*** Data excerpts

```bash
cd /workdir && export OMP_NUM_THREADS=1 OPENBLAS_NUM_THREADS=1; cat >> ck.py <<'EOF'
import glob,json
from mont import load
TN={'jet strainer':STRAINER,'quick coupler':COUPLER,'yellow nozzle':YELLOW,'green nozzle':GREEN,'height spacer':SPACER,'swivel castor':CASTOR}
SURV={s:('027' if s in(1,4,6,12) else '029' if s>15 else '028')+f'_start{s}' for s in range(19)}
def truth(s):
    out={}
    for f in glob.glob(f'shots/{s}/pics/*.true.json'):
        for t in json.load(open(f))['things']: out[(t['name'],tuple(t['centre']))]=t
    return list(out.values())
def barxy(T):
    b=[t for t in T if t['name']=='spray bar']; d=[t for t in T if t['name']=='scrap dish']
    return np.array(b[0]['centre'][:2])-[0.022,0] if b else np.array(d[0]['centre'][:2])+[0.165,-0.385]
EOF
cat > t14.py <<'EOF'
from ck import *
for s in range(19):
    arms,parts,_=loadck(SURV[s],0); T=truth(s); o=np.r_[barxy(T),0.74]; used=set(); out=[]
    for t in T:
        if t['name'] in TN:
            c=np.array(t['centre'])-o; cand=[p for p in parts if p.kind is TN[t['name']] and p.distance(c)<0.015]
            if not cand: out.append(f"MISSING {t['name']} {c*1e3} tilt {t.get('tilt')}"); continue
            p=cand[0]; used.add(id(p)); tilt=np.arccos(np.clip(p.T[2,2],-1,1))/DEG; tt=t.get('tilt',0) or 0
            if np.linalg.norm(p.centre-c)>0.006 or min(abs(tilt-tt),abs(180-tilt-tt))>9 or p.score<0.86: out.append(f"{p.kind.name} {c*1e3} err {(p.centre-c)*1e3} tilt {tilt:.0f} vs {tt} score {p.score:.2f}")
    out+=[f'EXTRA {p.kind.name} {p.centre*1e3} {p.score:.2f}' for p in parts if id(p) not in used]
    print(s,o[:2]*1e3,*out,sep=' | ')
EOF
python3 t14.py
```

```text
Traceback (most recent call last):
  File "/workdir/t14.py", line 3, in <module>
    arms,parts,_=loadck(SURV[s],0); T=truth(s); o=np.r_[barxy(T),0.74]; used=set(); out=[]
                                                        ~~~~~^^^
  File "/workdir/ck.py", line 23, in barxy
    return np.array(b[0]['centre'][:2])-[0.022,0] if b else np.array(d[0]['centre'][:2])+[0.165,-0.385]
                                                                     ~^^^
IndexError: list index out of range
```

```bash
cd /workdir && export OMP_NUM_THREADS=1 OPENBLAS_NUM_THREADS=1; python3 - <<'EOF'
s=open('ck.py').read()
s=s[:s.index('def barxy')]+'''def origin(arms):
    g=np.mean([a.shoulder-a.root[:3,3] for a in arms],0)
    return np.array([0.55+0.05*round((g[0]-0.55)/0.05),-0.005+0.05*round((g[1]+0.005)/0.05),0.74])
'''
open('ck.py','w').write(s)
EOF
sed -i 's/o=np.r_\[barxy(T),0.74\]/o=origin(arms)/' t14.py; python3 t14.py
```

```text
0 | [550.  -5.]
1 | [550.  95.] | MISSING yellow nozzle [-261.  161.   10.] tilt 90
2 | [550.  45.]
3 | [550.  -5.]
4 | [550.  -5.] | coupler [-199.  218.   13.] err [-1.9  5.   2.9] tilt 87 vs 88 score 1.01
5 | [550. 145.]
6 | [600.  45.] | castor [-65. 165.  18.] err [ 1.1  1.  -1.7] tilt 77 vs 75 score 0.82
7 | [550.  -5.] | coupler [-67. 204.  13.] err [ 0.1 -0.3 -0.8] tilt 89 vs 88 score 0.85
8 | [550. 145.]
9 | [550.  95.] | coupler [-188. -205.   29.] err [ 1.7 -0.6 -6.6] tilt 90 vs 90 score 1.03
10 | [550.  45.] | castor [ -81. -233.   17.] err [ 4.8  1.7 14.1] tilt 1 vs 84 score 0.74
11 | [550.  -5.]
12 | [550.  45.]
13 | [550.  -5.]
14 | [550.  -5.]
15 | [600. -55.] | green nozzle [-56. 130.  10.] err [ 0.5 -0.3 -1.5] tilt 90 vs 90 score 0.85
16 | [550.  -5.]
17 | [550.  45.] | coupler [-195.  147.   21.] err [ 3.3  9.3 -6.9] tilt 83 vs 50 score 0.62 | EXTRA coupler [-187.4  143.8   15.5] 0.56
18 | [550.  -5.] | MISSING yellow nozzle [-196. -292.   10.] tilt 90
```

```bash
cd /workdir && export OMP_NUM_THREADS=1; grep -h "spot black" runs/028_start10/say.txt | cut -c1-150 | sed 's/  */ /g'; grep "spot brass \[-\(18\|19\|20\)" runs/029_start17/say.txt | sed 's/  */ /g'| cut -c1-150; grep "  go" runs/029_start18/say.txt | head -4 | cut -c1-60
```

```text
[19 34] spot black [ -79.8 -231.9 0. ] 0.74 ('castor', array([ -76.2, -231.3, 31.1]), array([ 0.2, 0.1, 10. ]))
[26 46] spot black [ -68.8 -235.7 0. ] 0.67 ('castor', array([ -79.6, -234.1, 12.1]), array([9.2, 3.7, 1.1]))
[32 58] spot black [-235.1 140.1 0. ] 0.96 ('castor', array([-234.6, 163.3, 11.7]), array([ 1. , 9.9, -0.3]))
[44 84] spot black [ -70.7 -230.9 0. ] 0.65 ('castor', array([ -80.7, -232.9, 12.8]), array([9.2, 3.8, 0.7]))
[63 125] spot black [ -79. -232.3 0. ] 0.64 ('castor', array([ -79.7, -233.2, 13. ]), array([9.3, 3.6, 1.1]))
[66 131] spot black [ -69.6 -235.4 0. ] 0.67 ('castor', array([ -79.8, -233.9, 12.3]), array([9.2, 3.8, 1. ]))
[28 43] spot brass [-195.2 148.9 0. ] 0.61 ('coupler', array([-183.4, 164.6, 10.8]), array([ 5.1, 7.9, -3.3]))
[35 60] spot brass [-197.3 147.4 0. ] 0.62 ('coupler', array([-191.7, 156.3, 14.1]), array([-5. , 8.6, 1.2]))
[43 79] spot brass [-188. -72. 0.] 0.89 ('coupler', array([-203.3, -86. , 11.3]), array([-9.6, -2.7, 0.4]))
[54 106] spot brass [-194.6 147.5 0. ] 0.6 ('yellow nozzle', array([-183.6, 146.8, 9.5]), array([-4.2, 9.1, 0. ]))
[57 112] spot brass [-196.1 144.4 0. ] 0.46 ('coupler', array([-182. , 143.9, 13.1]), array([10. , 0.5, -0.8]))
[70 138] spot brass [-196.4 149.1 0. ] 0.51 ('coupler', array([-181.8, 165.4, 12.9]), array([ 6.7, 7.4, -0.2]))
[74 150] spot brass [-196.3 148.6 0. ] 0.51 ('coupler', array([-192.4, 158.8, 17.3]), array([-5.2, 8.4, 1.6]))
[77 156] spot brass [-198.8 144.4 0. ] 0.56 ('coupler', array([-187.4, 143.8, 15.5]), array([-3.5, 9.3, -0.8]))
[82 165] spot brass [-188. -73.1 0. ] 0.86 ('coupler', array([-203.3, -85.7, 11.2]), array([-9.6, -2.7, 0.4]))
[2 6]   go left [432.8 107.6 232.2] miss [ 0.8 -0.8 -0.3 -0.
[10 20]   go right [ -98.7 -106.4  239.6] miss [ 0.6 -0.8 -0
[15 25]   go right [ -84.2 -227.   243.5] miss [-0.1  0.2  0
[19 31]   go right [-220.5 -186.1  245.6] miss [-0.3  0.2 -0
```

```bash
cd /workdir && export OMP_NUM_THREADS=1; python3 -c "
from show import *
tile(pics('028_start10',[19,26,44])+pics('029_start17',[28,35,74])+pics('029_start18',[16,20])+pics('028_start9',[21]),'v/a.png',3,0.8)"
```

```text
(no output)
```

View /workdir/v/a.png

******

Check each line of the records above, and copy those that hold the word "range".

SURV={s:('027' if s in(1,4,6,12) else '029' if s>15 else '028')+f'_start{s}' for s in range(19)}
for s in range(19):
IndexError: list index out of range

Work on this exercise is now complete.